To quote the broadcaster’s blurb, Mr Bates vs The Post Office is a UK TV drama that “has got the nation talking”. In this article, I look at the scandal’s anatomy and the drama’s impact and explore how you can use video drama’s power to make an impact in your organisation.
The history
The British Post Office is a trusted national institution. In the late 90s, it had 20 million customers, processed £54 billion in benefits claims, and had nearly 67 thousand employees. But post offices were still processing their accounts and information in a Victorian fashion, including hand-written bookkeeping. The government decided it was time to computerise, put the contract to tender and unsurprisingly accepted the cheapest offer from ICL Pathway, owned by Fujitsu.

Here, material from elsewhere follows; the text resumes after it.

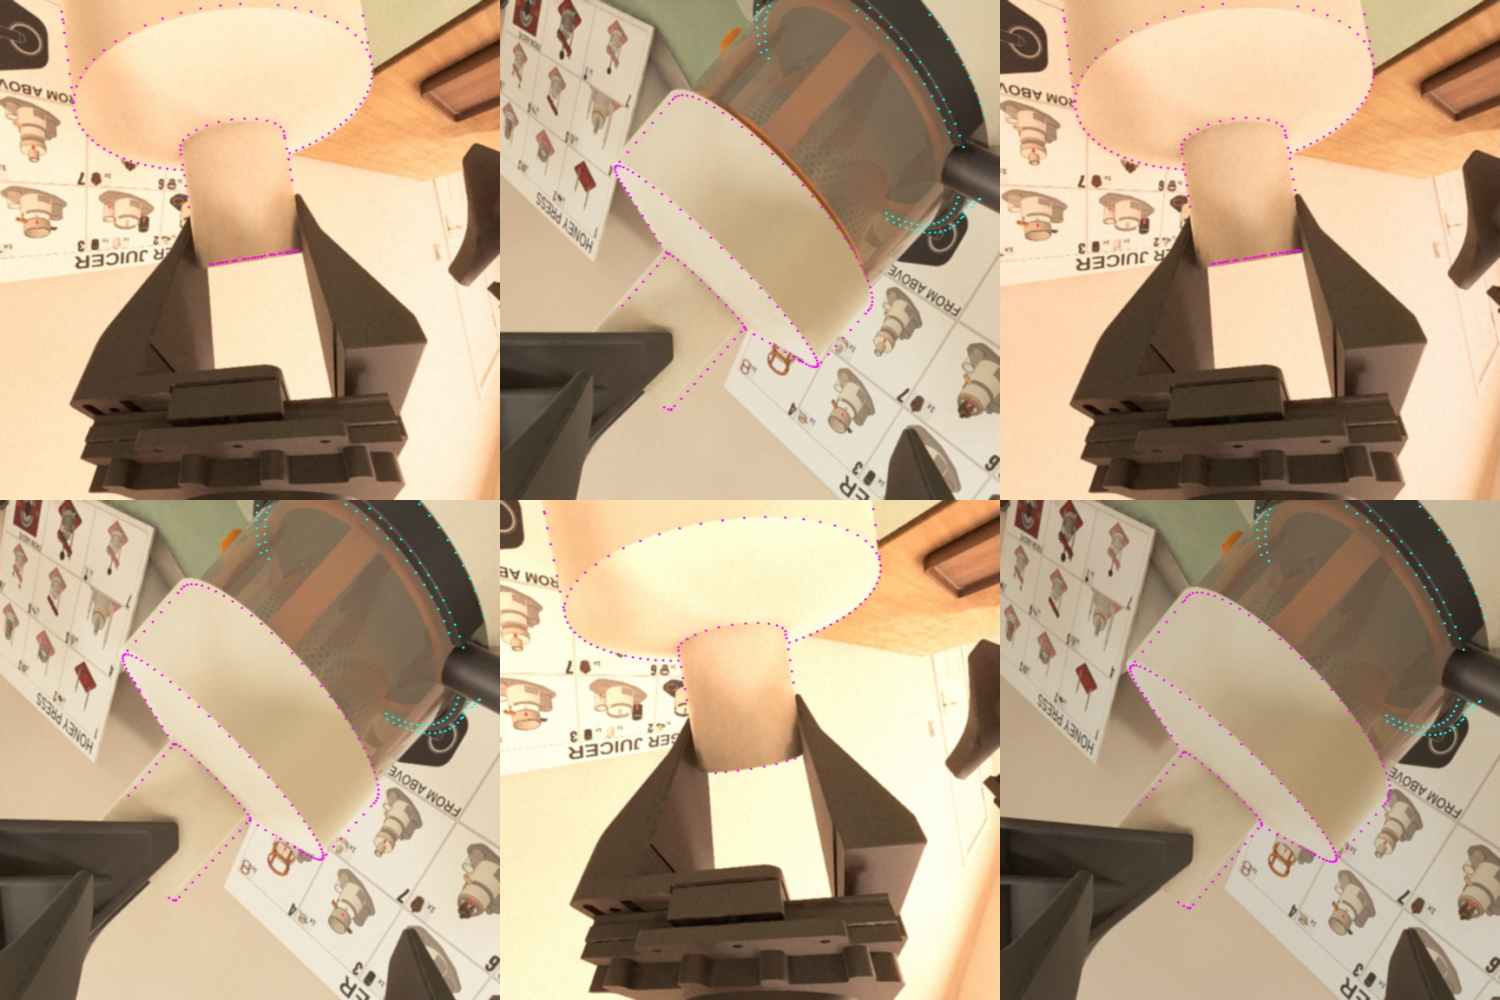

Fujitsu used a crumbly system and built on top of it. The routines and data dictionaries were not carefully assigned, which led to many wild errors. It’s been described as if the computer was asked to drop a ball in a green box, but suddenly, there was no green box. The result was a crash or random creation and assignment of data.
It didn’t take long for some very obvious accounting errors to show up in the post office branches. But when the subpostmasters who ran the branches complained to the helpline, they were told that the fault must lay with them and that they were the only person making such a complaint.
What happened next
Between 1999 and 2015, the resulting scandal saw over 900 subpostmasters prosecuted for theft, false accounting and fraud when the shortfalls were due to the Post Office’s dodgy accounting software. It has been called the UK’s most widespread miscarriage of justice. In 2019, the High Court ruled that the Fujitsu system was faulty, and in 2020, the government established a public inquiry. Courts began to quash convictions in 2020.
Media attention
Since the injustice was brought to public attention, there have been hundreds of newspaper and magazine articles, a BBC Radio series, Panorama – a major TV current affairs show and the publication of a book, The Great Post Office Scandal. But in January 2024, some victims are still fighting to have their convictions overturned and to receive compensation. The public inquiry is ongoing, and the Metropolitan Police is investigating the Post Office for potential fraud offences. In other words, some 9 to 25 years after these people were wronged, many have still not been exonerated and compensated.
Enter ITV
The situation now looks set to change in short order since the broadcast of ITV’s 4-part drama Mr Bates vs The Post Office. Alan Bates was one of the few subpostmasters who refused to accept liability for the missing cash but nevertheless had his contract and career terminated. Refusing to believe he was the only victim of the computer system, Bates began a campaign and found others who were also victims. Of the total number of victims, 70 have died, one, Martin Griffiths, by his hand, all without receiving any compensation. (Louise Mann, the wife of another subpostmaster, killed herself, and evidence suggests two other postmasters also died by suicide).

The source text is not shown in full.